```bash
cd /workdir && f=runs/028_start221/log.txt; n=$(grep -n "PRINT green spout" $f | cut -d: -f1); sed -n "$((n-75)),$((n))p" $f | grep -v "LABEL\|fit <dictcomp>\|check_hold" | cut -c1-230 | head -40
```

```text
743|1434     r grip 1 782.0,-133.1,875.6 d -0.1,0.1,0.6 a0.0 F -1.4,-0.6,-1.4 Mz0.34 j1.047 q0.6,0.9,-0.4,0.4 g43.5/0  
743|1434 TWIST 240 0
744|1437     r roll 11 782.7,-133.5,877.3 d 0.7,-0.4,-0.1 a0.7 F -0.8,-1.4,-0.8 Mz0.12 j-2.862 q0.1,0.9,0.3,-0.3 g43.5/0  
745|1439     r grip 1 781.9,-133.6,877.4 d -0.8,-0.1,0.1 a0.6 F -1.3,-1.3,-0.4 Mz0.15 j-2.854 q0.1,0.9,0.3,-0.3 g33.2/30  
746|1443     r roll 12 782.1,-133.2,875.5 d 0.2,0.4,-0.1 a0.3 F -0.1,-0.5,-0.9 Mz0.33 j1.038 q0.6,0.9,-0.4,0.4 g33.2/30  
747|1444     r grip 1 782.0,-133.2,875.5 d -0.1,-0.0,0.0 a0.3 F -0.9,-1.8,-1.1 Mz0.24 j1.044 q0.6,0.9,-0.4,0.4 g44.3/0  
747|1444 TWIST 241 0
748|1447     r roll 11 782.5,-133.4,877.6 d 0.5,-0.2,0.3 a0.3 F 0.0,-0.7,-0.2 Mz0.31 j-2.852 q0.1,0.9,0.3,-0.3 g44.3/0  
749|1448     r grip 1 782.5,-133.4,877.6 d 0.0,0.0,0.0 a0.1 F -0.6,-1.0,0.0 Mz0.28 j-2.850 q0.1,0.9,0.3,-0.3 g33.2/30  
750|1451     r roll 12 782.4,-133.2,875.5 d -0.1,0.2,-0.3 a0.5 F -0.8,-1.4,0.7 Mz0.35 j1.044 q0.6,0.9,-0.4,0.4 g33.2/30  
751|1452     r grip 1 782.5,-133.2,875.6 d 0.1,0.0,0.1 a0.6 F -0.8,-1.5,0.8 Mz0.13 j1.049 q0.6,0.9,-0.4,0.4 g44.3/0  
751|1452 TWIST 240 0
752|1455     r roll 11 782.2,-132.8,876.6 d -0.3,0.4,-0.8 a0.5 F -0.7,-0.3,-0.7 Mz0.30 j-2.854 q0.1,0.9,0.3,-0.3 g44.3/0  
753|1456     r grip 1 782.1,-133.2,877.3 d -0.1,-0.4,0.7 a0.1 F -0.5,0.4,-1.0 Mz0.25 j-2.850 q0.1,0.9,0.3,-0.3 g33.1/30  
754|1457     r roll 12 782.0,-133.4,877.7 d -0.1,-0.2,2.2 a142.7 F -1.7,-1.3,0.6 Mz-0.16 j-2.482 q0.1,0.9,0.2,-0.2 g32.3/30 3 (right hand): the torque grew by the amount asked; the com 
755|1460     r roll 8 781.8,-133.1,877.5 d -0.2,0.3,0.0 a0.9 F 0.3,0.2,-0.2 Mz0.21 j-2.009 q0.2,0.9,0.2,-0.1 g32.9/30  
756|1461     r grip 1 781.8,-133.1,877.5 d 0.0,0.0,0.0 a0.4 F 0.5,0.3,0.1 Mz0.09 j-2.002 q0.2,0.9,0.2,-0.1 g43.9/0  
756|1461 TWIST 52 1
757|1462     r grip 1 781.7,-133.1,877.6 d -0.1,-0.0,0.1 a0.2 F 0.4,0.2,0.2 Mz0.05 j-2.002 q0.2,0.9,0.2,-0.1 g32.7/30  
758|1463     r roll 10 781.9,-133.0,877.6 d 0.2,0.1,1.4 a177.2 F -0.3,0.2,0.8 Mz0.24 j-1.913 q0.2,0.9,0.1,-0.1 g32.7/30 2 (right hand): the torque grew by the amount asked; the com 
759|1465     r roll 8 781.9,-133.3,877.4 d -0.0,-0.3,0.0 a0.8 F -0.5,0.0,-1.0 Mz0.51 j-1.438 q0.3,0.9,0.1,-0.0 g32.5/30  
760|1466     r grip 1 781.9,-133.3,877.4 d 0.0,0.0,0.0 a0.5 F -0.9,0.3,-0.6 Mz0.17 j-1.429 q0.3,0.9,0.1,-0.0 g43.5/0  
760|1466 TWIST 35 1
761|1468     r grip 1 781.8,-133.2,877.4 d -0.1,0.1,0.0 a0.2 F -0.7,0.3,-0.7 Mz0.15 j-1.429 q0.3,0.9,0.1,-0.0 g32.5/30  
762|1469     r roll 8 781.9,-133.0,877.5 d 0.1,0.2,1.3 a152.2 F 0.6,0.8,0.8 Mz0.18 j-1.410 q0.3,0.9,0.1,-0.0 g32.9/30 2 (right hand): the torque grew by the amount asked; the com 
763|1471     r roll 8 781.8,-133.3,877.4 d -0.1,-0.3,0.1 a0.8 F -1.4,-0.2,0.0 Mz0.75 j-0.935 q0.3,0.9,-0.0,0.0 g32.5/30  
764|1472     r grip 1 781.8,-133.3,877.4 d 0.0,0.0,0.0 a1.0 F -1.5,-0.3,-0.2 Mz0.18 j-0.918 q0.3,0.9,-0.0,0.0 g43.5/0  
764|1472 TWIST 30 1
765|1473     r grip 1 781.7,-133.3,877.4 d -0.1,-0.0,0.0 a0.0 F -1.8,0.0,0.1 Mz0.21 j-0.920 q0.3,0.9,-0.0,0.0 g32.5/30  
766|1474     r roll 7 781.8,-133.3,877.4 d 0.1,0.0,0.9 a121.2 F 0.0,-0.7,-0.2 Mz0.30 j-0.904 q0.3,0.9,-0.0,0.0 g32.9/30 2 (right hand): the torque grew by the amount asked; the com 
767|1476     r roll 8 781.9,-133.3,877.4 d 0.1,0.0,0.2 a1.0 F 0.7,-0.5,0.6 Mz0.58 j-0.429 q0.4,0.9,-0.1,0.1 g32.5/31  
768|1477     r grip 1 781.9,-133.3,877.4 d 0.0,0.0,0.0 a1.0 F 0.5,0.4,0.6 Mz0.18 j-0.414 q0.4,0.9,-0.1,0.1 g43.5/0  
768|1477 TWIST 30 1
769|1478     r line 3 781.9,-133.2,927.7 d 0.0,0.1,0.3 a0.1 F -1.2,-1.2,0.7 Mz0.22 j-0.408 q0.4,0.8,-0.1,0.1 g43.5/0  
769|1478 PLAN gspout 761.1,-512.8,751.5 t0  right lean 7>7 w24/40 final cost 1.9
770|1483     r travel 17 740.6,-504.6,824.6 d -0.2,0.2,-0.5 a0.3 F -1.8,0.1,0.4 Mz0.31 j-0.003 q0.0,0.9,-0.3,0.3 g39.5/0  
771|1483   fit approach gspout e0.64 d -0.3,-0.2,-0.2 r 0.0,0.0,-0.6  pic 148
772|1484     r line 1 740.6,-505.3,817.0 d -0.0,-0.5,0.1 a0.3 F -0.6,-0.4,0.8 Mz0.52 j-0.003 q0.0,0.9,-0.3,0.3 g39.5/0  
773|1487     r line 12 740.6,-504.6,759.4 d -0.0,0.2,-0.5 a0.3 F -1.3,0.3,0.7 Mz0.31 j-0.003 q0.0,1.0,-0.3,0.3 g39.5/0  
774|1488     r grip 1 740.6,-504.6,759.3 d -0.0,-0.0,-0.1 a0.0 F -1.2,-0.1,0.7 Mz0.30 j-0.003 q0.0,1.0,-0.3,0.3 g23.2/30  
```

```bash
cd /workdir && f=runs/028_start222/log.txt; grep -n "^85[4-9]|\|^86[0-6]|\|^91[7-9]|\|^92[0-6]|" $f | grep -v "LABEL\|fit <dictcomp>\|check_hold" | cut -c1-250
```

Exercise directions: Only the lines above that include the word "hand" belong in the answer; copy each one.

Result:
754|1457     r roll 12 782.0,-133.4,877.7 d -0.1,-0.2,2.2 a142.7 F -1.7,-1.3,0.6 Mz-0.16 j-2.482 q0.1,0.9,0.2,-0.2 g32.3/30 3 (right hand): the torque grew by the amount asked; the com 
758|1463     r roll 10 781.9,-133.0,877.6 d 0.2,0.1,1.4 a177.2 F -0.3,0.2,0.8 Mz0.24 j-1.913 q0.2,0.9,0.1,-0.1 g32.7/30 2 (right hand): the torque grew by the amount asked; the com 
762|1469     r roll 8 781.9,-133.0,877.5 d 0.1,0.2,1.3 a152.2 F 0.6,0.8,0.8 Mz0.18 j-1.410 q0.3,0.9,0.1,-0.0 g32.9/30 2 (right hand): the torque grew by the amount asked; the com 
766|1474     r roll 7 781.8,-133.3,877.4 d 0.1,0.0,0.9 a121.2 F 0.0,-0.7,-0.2 Mz0.30 j-0.904 q0.3,0.9,-0.0,0.0 g32.9/30 2 (right hand): the torque grew by the amount asked; the com 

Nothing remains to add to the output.